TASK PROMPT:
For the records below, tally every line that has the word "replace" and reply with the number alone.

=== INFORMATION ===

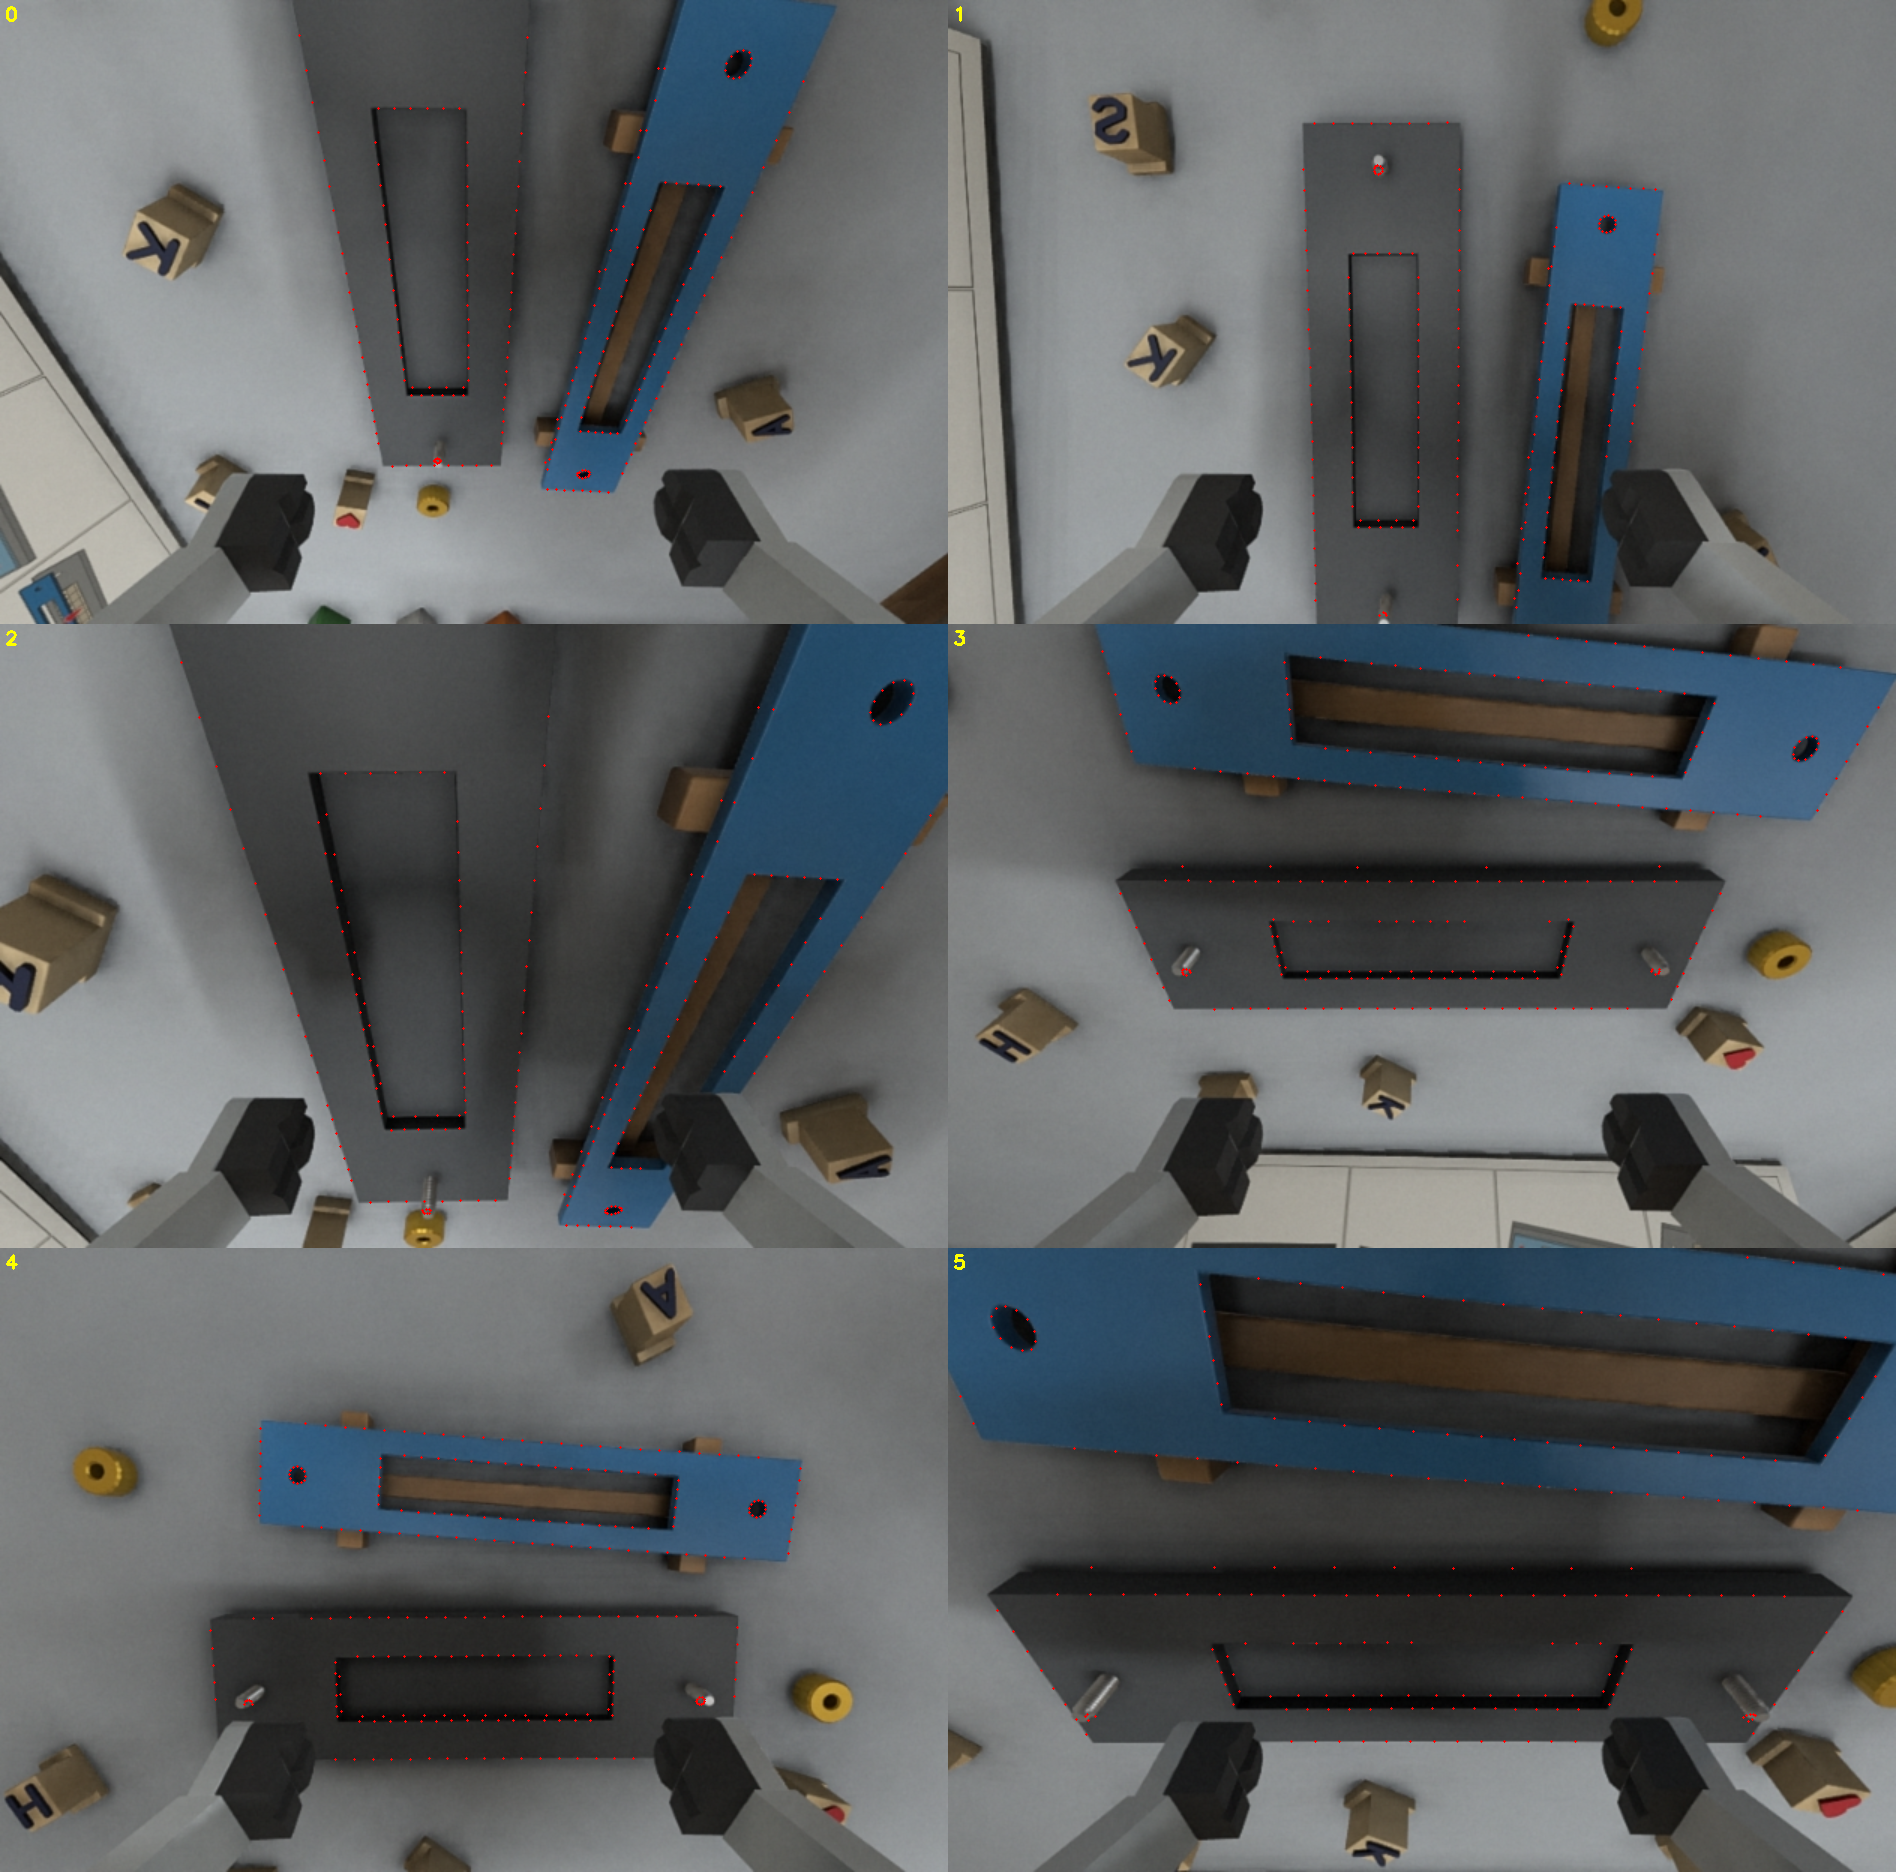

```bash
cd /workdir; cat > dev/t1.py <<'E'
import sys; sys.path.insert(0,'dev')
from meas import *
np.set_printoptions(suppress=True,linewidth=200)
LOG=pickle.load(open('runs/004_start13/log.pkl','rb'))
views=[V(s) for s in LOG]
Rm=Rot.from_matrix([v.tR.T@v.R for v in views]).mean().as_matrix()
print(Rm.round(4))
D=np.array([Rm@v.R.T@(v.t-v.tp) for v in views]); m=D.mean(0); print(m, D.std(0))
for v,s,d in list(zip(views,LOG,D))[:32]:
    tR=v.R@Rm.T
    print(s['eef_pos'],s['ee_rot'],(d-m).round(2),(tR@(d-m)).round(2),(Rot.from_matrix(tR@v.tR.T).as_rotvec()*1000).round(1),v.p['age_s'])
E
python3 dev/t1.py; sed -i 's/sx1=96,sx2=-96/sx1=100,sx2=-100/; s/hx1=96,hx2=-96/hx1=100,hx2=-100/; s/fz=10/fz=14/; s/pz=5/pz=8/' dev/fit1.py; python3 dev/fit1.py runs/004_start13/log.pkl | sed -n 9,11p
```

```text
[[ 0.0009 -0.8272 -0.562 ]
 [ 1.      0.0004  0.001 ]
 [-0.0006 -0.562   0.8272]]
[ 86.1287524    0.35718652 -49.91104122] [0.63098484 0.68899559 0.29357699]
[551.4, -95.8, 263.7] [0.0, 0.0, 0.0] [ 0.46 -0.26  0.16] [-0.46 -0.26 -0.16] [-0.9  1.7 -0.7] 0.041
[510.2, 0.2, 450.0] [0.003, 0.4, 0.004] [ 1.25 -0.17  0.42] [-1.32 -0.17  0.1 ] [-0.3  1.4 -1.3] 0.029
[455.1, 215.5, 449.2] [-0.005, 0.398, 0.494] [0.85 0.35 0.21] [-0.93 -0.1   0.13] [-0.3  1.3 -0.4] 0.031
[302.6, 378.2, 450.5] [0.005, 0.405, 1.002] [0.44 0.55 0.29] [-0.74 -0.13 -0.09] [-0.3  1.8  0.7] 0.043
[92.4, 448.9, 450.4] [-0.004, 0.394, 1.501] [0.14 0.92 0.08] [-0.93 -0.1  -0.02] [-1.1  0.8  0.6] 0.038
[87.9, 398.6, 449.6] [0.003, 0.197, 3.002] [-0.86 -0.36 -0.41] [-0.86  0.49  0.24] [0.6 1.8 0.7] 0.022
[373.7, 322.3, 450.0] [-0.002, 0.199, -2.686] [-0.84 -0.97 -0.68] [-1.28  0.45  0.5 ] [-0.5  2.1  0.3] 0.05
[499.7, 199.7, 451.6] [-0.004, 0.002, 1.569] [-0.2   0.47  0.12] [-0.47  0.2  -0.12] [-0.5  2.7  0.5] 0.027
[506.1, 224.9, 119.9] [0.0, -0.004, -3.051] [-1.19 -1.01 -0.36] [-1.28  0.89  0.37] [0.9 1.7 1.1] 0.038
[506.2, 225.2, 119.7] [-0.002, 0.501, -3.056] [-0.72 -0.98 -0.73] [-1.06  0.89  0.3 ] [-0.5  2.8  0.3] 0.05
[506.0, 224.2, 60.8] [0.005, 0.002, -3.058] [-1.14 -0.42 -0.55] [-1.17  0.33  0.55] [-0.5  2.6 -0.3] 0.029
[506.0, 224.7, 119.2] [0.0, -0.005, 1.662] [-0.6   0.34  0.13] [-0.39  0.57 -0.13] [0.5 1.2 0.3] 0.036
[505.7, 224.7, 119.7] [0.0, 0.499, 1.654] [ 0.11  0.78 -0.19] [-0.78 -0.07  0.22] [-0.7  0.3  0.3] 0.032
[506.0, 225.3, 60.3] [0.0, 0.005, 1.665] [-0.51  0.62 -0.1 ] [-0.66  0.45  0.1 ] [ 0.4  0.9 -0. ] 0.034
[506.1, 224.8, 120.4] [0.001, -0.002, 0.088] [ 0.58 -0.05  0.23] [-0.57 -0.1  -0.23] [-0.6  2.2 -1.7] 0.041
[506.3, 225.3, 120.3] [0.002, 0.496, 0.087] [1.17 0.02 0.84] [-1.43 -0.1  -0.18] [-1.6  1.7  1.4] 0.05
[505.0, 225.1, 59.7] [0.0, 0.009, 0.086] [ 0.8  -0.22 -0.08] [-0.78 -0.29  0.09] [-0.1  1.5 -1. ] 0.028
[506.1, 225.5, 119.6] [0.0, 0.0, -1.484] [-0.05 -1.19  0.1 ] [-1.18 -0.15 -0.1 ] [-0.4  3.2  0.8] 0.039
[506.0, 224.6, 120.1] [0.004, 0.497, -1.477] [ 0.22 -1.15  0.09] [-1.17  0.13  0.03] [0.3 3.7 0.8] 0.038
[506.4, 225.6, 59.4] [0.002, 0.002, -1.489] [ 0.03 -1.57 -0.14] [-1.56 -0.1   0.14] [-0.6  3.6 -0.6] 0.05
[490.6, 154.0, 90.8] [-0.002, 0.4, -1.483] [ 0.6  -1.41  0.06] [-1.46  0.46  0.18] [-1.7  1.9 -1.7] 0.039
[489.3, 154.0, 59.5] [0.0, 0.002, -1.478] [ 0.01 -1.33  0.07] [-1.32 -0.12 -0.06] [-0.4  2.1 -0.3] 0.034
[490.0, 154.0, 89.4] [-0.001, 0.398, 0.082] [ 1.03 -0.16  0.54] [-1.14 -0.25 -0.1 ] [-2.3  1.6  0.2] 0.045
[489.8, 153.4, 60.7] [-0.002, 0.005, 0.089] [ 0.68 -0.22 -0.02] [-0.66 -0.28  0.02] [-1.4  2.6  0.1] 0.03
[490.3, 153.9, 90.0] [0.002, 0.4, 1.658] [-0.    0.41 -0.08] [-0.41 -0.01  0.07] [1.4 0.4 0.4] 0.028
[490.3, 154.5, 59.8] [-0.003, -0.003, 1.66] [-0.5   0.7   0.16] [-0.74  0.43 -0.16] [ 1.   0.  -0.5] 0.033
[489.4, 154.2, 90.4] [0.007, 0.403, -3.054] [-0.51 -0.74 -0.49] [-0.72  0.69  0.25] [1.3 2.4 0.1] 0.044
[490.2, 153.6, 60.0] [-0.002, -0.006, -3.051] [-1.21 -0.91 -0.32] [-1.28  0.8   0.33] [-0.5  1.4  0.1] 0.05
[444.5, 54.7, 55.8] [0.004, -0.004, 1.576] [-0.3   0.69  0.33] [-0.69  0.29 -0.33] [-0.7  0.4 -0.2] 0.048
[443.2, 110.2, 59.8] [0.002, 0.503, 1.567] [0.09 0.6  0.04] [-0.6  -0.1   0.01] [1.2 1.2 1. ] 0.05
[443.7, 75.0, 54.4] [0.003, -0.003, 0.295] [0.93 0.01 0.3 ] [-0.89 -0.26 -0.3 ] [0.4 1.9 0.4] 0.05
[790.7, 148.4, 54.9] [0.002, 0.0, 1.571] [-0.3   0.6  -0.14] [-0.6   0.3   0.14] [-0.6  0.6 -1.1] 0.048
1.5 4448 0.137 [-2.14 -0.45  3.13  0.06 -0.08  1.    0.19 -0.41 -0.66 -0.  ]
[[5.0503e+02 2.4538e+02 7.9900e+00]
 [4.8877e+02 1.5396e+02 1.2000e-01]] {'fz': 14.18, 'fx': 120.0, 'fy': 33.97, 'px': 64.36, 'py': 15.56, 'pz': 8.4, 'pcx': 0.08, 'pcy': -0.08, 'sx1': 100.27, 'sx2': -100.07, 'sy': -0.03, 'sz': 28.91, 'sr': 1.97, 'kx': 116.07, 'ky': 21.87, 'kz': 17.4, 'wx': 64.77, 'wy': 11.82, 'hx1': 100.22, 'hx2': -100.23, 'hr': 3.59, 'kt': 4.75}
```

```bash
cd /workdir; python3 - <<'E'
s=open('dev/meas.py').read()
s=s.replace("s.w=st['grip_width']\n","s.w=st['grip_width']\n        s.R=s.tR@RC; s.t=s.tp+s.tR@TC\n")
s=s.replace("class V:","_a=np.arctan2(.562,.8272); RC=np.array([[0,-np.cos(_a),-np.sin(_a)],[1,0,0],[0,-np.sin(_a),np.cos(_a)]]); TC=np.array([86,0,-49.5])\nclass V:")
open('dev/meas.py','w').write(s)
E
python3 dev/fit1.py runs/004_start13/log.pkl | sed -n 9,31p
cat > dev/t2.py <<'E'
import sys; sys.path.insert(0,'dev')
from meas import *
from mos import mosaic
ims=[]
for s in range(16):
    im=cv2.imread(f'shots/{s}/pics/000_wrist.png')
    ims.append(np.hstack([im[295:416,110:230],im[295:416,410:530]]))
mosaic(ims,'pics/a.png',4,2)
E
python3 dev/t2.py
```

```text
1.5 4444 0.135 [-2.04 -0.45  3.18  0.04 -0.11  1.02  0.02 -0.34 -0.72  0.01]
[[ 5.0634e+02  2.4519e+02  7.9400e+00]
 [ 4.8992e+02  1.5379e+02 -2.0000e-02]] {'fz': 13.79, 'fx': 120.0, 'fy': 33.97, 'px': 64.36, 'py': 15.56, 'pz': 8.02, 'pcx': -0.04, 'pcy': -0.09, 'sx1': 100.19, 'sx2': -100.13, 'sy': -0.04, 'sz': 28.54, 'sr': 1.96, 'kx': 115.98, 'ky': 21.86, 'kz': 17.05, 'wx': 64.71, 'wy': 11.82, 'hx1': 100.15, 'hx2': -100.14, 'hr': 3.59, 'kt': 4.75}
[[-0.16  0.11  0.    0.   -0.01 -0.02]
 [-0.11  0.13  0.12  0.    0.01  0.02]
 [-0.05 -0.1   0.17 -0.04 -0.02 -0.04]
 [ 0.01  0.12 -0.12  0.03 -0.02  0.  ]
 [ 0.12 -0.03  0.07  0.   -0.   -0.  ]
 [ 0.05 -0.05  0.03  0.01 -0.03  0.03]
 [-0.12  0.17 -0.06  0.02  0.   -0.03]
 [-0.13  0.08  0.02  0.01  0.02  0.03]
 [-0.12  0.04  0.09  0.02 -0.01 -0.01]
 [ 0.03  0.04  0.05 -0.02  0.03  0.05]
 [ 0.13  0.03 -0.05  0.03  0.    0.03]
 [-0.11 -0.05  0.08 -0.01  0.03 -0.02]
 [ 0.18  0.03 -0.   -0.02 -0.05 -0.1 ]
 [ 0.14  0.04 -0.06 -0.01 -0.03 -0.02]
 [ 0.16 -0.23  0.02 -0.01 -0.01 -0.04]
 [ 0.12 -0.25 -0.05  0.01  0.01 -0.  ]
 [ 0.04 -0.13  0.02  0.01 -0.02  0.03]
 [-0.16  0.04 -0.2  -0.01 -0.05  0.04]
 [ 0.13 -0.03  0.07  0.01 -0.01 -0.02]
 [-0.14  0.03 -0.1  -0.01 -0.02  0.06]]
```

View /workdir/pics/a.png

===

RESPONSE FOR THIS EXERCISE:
2